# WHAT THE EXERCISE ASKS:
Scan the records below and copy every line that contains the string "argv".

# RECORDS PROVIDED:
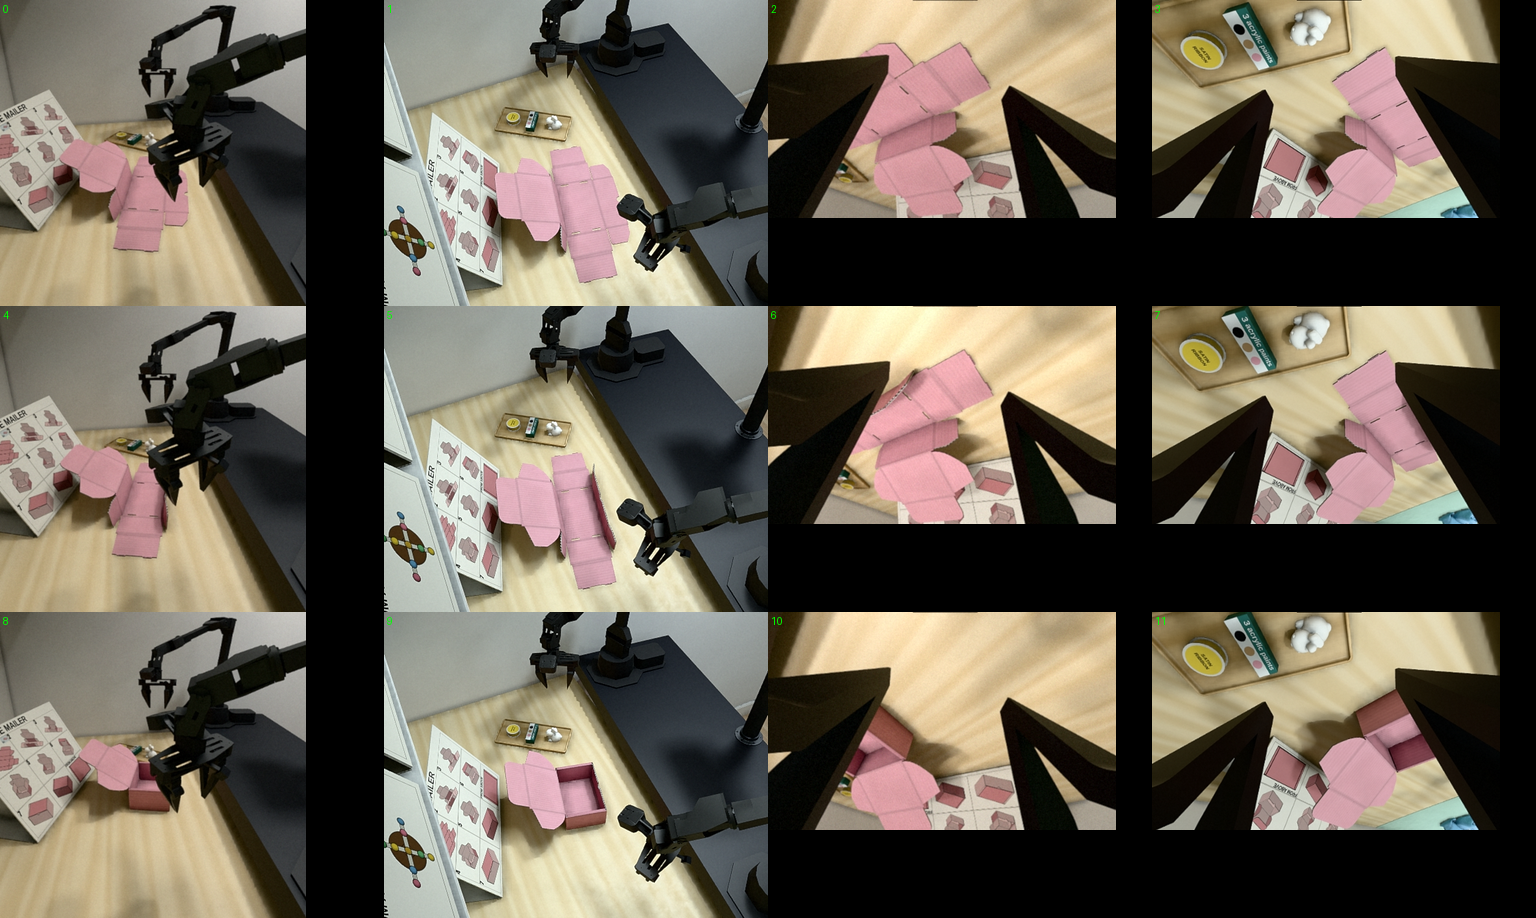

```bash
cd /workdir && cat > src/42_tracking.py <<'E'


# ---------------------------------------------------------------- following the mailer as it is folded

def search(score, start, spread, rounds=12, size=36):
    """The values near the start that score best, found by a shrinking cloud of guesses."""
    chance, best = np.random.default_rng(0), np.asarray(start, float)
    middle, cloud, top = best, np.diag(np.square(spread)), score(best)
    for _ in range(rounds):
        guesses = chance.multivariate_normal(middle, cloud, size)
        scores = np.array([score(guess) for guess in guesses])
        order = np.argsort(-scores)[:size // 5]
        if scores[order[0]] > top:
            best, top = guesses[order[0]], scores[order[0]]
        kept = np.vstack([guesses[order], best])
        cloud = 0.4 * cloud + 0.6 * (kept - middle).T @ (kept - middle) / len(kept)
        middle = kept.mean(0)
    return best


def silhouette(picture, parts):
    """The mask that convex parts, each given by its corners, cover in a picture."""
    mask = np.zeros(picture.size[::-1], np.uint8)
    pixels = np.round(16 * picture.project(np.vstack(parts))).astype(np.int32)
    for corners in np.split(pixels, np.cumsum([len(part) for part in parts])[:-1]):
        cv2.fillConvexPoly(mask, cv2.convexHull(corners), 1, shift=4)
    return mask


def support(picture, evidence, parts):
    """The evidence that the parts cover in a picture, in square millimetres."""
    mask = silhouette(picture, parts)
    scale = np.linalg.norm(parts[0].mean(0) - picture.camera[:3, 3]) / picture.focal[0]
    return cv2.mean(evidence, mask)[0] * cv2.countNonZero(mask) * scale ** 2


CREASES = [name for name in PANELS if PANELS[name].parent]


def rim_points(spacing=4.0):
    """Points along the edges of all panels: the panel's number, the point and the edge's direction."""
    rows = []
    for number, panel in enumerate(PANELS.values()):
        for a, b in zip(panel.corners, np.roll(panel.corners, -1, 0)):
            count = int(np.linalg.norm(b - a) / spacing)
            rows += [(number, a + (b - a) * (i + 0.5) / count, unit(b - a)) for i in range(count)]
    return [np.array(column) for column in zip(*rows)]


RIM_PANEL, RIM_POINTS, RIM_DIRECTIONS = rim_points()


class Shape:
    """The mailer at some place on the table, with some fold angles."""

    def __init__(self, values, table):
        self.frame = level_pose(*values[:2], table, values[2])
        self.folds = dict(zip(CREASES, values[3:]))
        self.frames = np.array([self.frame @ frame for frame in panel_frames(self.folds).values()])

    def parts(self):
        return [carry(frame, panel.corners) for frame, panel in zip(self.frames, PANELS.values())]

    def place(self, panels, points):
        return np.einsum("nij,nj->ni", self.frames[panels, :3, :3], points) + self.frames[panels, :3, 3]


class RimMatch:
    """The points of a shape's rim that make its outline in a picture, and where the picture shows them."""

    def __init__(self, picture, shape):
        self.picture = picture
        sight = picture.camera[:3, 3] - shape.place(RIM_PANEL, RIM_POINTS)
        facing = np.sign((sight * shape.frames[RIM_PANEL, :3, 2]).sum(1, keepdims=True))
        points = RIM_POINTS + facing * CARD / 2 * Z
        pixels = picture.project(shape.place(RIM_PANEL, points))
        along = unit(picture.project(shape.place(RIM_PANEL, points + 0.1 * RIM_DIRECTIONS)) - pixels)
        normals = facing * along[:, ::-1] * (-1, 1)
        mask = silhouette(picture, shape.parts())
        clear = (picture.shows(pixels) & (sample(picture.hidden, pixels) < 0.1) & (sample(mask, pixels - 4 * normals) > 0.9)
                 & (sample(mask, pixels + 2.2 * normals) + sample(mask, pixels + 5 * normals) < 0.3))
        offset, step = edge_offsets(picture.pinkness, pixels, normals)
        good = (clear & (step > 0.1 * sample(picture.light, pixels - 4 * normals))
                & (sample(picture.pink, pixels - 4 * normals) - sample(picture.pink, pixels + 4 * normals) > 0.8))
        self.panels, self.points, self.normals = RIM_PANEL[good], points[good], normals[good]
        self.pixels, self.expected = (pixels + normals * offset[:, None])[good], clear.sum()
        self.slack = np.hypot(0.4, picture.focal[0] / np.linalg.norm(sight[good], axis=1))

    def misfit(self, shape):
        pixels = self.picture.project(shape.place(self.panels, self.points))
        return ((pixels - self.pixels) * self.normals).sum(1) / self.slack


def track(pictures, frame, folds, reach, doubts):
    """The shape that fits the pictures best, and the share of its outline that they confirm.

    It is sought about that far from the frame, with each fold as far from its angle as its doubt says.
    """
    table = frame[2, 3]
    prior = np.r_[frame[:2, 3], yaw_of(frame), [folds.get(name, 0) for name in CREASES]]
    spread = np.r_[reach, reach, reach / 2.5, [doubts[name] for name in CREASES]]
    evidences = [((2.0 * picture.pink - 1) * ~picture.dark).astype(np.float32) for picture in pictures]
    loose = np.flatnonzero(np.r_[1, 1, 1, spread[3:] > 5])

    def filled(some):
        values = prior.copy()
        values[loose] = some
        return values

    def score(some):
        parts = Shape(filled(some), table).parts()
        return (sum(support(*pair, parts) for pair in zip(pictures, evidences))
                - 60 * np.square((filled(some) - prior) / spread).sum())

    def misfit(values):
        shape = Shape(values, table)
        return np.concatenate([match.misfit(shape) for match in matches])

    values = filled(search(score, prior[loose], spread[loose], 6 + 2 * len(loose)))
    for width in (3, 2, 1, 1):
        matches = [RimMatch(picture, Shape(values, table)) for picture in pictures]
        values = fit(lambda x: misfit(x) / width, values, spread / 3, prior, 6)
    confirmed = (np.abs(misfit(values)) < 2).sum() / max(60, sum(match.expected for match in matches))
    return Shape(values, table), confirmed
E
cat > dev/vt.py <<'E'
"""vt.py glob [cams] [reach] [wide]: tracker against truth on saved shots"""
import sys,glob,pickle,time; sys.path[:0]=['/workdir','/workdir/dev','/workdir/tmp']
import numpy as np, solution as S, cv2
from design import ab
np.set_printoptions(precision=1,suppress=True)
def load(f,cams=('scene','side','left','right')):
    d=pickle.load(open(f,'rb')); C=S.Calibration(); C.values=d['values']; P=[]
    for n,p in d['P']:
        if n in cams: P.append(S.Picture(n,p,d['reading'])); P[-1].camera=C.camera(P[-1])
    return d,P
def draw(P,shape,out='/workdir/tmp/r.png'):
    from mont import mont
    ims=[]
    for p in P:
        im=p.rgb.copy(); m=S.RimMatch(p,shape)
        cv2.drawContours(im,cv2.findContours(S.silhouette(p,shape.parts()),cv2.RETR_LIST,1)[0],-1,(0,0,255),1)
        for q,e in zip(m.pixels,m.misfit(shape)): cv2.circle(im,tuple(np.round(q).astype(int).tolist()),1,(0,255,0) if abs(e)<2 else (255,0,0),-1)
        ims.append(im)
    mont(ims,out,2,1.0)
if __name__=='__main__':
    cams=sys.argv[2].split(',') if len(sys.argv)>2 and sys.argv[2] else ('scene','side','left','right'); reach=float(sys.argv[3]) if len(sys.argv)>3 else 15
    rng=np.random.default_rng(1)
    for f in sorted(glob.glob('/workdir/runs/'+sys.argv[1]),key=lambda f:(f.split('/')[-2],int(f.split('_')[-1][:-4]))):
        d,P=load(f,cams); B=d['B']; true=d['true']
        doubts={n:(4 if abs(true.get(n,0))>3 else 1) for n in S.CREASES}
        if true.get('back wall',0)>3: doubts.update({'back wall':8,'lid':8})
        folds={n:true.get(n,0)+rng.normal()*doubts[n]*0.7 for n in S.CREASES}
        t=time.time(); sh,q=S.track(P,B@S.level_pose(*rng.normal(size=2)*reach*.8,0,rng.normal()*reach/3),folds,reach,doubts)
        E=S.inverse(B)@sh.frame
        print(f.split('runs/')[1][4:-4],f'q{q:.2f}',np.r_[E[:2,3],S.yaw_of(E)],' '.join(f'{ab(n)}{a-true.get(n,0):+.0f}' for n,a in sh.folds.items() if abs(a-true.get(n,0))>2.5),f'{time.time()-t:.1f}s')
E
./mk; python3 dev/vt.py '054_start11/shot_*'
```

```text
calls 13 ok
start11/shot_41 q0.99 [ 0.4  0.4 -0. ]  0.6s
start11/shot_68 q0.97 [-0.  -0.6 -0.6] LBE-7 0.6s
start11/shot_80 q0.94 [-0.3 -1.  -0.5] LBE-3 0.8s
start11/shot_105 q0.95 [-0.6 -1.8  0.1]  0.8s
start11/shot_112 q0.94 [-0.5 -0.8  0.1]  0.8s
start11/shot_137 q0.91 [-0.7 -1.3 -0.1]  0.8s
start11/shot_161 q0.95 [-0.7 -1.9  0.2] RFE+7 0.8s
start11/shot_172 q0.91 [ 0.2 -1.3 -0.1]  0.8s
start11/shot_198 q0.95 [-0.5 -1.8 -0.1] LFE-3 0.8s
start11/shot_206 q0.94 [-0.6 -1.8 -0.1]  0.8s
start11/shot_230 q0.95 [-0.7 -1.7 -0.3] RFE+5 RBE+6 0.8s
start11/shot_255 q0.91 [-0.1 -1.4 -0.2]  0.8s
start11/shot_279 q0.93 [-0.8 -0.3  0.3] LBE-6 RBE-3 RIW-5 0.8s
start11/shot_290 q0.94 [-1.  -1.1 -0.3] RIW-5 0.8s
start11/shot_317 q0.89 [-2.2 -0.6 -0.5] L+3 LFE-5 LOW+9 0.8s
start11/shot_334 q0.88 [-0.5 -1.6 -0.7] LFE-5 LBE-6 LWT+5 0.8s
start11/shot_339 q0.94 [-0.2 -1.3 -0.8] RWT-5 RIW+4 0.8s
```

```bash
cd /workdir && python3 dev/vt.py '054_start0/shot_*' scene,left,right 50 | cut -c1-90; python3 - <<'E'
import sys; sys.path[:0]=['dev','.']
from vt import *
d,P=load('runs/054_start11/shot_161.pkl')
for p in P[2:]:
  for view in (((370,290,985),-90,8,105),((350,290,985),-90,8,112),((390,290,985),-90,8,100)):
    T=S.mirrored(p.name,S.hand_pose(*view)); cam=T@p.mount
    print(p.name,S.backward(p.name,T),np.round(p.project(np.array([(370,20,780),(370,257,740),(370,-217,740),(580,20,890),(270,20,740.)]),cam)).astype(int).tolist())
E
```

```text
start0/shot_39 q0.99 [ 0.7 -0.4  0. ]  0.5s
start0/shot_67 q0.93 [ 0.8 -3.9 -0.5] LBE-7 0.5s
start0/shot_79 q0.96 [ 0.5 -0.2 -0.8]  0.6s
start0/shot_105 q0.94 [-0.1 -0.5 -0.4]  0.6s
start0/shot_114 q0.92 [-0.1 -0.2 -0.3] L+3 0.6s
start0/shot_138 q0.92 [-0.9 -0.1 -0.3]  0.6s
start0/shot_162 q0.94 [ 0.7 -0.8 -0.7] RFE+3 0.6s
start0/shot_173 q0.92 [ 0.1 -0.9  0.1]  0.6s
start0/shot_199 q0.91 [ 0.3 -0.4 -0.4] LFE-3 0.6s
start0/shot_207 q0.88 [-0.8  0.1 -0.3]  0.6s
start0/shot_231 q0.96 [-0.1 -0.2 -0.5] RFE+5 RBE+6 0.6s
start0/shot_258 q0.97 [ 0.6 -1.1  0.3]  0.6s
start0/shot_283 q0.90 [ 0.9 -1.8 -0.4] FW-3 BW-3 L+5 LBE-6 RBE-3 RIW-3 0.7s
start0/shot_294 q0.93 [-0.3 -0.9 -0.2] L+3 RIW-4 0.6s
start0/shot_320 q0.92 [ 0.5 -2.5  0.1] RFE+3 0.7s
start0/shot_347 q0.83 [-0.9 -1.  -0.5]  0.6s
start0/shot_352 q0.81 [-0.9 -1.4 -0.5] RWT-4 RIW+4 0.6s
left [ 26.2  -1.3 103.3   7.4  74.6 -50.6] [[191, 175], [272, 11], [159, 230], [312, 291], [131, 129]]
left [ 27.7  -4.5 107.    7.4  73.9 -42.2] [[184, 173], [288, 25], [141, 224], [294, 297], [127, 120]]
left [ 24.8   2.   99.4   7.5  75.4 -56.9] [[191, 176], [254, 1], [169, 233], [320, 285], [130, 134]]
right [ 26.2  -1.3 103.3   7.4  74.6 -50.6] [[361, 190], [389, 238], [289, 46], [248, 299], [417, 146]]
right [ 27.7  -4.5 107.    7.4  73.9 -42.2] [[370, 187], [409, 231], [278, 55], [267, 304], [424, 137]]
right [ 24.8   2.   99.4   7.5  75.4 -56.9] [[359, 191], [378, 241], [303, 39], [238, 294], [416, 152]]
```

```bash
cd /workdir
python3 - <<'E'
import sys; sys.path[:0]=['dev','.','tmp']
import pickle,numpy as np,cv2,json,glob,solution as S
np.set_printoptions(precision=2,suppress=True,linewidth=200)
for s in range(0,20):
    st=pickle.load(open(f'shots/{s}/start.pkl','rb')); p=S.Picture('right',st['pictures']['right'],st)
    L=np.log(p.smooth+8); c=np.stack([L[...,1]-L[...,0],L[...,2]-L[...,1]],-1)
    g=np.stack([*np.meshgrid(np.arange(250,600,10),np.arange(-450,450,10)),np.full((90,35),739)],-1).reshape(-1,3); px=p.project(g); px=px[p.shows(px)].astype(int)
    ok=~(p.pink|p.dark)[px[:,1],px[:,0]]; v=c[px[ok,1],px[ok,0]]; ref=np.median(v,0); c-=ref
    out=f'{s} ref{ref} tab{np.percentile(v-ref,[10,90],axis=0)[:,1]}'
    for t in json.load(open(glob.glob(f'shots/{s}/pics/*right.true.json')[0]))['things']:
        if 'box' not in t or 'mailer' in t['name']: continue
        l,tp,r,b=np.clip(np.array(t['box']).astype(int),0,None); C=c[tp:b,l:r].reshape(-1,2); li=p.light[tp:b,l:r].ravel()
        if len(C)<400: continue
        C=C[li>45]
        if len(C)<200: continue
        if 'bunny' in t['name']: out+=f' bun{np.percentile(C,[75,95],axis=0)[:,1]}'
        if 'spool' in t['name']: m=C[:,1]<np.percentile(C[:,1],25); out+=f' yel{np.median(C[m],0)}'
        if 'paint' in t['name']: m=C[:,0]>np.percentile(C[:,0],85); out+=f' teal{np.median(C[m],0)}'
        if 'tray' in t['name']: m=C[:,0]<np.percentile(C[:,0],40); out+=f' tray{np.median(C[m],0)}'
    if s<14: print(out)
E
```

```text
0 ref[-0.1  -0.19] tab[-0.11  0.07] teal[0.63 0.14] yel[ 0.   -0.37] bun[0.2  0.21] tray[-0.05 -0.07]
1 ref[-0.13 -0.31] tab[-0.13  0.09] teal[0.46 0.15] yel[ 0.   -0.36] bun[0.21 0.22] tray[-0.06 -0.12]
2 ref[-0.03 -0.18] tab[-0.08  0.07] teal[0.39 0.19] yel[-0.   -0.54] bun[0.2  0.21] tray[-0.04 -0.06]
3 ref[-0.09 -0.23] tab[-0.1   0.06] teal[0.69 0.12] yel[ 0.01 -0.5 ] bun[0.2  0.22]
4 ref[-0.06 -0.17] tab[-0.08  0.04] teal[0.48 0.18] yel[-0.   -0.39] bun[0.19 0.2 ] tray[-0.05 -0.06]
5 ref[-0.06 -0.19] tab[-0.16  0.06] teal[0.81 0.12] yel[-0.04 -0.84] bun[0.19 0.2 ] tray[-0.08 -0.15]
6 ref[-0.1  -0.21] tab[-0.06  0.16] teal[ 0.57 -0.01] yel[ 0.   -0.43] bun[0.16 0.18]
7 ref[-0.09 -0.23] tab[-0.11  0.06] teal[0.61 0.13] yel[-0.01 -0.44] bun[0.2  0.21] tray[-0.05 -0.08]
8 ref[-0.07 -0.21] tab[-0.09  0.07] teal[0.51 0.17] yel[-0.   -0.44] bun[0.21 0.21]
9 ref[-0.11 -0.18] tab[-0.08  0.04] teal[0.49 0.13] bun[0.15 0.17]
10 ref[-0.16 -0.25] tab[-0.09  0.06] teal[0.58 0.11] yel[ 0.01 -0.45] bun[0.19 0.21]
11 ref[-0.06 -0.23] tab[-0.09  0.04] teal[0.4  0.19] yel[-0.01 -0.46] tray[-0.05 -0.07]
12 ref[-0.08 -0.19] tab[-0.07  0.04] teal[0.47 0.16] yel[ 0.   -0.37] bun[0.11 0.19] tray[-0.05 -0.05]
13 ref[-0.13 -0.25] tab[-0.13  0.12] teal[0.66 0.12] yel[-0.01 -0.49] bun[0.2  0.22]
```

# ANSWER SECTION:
    cams=sys.argv[2].split(',') if len(sys.argv)>2 and sys.argv[2] else ('scene','side','left','right'); reach=float(sys.argv[3]) if len(sys.argv)>3 else 15
    for f in sorted(glob.glob('/workdir/runs/'+sys.argv[1]),key=lambda f:(f.split('/')[-2],int(f.split('_')[-1][:-4]))):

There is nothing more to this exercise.